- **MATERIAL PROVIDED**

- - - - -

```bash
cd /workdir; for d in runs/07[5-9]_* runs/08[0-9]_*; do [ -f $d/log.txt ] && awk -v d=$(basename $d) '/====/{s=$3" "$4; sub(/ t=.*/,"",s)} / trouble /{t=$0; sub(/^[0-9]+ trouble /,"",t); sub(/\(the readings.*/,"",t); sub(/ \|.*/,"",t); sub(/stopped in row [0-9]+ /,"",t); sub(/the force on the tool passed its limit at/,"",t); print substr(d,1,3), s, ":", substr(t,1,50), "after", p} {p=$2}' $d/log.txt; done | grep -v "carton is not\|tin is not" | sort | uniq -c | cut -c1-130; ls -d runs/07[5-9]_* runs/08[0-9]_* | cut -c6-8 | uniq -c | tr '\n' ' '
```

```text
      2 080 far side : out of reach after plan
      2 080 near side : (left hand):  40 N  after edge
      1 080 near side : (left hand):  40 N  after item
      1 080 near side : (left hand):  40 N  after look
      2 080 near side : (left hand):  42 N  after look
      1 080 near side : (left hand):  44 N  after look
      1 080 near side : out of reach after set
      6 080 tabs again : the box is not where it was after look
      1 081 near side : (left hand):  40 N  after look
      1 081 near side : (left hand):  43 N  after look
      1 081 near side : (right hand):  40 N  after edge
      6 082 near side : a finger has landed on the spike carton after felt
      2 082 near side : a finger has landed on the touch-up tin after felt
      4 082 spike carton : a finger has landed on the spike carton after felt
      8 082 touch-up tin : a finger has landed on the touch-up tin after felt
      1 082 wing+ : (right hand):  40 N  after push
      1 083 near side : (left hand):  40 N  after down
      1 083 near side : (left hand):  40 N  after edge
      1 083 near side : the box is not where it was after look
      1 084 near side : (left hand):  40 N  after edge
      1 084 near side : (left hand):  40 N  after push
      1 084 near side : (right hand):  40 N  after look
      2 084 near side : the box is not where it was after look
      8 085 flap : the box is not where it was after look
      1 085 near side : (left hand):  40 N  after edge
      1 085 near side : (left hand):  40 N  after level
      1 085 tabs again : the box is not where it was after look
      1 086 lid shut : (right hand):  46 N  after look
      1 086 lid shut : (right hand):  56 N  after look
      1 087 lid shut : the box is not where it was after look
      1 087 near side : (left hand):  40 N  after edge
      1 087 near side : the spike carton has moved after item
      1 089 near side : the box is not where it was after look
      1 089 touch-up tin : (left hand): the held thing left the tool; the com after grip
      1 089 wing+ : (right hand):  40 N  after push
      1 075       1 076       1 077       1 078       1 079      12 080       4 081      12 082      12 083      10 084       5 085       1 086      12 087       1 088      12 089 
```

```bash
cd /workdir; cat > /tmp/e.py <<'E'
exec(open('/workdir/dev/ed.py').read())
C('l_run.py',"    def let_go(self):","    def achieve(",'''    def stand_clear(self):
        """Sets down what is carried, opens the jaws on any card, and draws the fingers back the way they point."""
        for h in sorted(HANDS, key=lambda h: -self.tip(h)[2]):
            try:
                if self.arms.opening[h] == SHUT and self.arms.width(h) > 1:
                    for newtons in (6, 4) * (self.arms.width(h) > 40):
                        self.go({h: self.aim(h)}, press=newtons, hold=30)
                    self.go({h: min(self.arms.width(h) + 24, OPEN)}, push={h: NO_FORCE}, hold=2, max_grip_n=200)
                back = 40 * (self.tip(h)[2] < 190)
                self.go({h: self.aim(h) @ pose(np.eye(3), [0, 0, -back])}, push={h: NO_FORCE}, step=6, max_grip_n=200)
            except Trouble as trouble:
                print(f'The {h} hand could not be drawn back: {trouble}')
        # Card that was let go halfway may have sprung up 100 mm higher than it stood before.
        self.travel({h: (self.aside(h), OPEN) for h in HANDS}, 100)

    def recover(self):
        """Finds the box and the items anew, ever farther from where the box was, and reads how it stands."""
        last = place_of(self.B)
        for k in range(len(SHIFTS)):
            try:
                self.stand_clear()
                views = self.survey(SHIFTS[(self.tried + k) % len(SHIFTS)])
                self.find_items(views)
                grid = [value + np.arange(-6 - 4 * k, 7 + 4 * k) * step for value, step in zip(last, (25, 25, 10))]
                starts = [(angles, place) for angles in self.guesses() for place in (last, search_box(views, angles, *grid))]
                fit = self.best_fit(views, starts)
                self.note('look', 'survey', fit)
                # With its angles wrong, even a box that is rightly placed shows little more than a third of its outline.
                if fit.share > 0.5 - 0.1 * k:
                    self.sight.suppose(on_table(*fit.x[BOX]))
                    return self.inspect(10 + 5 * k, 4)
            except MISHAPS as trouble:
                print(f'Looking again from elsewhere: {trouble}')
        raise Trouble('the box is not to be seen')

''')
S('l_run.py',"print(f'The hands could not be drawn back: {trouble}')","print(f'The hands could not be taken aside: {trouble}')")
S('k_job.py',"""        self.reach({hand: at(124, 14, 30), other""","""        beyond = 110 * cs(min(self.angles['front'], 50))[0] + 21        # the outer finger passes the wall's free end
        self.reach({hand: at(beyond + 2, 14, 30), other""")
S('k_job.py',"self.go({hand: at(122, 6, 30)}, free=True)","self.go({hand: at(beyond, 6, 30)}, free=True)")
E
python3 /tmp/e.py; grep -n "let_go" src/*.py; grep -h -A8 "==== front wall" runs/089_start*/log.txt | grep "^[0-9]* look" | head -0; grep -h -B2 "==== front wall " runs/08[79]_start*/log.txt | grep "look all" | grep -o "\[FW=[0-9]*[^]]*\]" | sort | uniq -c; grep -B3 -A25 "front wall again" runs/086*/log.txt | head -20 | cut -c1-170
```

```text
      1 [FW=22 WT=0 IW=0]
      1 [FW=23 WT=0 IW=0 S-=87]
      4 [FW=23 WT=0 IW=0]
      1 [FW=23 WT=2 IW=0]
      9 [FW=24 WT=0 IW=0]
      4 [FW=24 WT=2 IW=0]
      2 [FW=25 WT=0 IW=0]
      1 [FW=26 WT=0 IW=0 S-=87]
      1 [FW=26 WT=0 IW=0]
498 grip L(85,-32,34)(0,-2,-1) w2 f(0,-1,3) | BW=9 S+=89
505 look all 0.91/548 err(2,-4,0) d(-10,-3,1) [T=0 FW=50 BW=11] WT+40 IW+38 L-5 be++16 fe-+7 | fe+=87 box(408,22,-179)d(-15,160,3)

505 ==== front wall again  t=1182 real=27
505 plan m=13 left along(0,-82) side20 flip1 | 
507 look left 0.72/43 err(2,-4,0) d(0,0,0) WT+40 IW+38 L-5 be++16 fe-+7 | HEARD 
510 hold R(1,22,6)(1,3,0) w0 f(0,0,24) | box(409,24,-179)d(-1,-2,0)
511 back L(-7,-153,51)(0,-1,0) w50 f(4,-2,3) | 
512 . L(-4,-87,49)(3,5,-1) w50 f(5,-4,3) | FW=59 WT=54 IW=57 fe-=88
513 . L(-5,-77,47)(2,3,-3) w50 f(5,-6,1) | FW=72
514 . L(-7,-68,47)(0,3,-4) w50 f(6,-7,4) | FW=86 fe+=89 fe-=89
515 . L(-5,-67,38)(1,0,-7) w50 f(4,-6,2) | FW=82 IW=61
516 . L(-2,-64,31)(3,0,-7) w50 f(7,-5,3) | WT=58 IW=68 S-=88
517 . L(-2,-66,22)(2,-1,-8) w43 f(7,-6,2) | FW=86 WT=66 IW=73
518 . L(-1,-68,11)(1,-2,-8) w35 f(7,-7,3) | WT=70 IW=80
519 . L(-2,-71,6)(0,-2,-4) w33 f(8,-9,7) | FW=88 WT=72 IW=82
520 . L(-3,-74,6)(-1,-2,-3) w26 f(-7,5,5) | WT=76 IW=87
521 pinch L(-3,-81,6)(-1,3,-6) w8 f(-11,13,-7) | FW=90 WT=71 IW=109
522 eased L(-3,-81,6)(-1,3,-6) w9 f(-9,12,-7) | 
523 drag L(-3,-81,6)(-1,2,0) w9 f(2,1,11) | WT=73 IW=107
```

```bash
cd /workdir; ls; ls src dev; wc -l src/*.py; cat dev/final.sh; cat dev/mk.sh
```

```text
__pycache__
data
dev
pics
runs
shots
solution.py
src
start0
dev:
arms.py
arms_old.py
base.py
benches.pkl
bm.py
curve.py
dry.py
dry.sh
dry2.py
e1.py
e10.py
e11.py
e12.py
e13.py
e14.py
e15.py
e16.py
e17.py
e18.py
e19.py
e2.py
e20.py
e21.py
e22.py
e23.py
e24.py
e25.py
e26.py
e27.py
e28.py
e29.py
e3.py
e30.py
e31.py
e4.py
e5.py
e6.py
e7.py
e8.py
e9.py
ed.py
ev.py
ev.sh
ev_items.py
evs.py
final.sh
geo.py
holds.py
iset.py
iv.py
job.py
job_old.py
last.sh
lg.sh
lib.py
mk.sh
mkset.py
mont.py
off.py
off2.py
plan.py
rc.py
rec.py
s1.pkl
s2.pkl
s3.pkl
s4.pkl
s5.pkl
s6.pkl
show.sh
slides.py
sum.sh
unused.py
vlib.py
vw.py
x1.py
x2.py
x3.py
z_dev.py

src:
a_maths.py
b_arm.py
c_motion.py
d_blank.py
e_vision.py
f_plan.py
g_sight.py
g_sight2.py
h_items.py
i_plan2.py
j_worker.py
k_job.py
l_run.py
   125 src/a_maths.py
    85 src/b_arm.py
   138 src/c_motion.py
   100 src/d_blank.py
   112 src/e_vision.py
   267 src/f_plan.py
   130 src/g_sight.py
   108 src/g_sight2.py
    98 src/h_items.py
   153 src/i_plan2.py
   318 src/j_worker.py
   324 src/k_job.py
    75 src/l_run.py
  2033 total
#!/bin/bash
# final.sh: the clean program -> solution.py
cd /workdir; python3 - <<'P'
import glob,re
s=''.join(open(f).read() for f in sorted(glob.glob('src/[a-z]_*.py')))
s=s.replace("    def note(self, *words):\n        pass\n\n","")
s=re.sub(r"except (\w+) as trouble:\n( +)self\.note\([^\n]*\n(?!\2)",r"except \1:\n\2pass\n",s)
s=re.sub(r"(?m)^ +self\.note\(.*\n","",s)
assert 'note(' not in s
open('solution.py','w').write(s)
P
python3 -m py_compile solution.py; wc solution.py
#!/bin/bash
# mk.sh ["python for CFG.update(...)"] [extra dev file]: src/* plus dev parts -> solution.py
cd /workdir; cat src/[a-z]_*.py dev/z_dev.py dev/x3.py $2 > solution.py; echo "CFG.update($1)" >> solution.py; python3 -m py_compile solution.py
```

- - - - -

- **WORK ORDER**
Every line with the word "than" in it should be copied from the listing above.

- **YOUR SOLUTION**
        # Card that was let go halfway may have sprung up 100 mm higher than it stood before.
                # With its angles wrong, even a box that is rightly placed shows little more than a third of its outline.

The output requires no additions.